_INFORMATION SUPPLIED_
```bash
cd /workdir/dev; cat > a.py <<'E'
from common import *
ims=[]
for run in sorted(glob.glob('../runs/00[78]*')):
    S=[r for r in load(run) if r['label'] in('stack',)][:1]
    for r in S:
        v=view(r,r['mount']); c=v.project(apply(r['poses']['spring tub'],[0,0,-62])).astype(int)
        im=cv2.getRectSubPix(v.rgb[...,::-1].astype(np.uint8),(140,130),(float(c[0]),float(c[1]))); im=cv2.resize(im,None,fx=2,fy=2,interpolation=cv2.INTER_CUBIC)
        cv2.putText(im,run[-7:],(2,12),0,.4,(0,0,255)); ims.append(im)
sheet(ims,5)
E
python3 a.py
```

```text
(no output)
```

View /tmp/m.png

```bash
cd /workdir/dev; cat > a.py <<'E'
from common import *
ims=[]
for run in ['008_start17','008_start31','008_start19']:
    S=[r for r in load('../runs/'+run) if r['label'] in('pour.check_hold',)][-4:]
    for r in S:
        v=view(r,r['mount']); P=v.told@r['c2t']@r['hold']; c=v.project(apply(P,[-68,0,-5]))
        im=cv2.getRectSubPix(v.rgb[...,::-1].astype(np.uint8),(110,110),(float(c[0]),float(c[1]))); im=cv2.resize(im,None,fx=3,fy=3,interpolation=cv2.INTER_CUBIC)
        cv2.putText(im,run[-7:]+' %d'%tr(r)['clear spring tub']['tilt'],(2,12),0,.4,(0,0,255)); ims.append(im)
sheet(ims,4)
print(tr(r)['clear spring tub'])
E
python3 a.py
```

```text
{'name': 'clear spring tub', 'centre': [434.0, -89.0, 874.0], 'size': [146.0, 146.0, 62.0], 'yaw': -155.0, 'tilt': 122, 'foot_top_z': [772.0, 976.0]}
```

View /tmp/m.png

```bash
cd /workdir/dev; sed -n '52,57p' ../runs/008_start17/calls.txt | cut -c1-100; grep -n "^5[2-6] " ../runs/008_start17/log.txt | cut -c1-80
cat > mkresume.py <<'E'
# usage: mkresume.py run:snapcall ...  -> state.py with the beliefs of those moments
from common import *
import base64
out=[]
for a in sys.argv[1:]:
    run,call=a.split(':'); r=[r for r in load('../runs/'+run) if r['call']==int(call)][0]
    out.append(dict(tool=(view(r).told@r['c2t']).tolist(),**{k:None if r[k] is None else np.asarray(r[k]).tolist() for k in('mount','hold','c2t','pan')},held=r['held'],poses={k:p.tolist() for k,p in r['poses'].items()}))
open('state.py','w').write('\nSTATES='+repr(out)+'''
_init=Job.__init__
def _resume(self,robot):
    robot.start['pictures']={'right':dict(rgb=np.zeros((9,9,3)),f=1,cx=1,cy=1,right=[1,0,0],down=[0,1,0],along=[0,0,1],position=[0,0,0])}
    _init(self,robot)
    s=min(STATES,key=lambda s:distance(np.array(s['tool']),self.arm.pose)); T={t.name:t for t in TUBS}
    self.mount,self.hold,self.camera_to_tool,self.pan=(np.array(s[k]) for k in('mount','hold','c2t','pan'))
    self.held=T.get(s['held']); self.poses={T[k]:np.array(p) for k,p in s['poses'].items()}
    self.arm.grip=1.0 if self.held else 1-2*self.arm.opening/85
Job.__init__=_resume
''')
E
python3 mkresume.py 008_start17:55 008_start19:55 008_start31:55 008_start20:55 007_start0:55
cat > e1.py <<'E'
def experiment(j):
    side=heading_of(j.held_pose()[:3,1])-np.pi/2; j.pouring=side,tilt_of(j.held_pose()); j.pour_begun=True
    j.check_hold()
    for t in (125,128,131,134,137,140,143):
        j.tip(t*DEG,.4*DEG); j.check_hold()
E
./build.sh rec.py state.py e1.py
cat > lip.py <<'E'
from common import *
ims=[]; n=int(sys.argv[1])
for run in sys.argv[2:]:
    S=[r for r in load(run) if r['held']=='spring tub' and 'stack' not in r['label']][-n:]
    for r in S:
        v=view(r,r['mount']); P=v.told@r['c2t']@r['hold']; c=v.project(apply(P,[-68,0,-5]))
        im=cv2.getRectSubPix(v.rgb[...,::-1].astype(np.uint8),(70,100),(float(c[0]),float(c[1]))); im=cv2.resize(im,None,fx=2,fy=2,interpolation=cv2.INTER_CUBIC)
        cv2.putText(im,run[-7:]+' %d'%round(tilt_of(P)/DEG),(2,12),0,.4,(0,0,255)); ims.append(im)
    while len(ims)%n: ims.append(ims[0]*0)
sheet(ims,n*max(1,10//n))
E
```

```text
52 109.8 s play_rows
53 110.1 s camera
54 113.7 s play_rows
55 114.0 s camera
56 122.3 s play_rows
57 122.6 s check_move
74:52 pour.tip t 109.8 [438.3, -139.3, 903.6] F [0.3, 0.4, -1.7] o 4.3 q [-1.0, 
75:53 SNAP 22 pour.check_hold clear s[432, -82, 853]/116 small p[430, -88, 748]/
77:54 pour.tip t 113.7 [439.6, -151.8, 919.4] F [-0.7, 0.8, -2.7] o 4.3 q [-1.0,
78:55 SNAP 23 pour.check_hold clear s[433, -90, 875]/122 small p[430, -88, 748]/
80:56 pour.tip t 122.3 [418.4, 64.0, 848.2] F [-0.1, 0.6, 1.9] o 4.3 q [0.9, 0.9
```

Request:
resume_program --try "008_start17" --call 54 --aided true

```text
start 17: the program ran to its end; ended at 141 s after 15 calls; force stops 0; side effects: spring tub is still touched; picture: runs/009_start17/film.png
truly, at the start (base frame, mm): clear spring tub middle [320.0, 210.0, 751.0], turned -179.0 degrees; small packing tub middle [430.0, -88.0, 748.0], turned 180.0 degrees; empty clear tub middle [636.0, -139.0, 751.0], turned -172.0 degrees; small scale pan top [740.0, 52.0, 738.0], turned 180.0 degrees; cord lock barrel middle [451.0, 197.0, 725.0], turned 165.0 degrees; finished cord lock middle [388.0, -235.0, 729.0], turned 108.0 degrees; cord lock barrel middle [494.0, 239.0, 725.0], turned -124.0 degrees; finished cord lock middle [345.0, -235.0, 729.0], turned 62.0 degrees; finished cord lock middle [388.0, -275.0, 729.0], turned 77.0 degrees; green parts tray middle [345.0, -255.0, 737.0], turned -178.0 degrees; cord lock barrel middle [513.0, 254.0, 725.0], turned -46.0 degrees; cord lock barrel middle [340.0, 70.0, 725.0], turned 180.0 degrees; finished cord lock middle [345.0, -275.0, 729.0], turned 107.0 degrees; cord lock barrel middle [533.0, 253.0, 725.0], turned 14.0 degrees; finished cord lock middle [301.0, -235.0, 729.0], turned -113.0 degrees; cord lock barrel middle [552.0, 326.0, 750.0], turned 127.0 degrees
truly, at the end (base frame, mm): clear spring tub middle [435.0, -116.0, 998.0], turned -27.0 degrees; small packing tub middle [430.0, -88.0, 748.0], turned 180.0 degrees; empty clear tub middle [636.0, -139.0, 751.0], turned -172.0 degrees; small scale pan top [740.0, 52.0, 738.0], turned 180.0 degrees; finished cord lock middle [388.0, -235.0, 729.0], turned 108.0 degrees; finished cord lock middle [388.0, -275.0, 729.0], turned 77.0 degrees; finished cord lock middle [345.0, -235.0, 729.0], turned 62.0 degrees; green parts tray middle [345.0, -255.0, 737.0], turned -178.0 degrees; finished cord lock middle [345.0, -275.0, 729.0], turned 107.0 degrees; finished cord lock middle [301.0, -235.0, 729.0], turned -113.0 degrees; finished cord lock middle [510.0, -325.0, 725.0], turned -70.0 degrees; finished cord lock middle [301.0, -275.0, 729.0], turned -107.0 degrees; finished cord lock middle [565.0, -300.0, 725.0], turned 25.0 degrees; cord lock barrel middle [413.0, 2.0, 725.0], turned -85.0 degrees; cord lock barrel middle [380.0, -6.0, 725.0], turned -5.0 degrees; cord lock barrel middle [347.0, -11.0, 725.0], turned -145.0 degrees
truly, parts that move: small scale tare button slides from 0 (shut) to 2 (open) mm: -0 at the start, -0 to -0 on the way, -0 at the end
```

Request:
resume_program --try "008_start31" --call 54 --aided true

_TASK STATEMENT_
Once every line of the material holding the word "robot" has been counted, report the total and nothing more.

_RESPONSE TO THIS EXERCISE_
3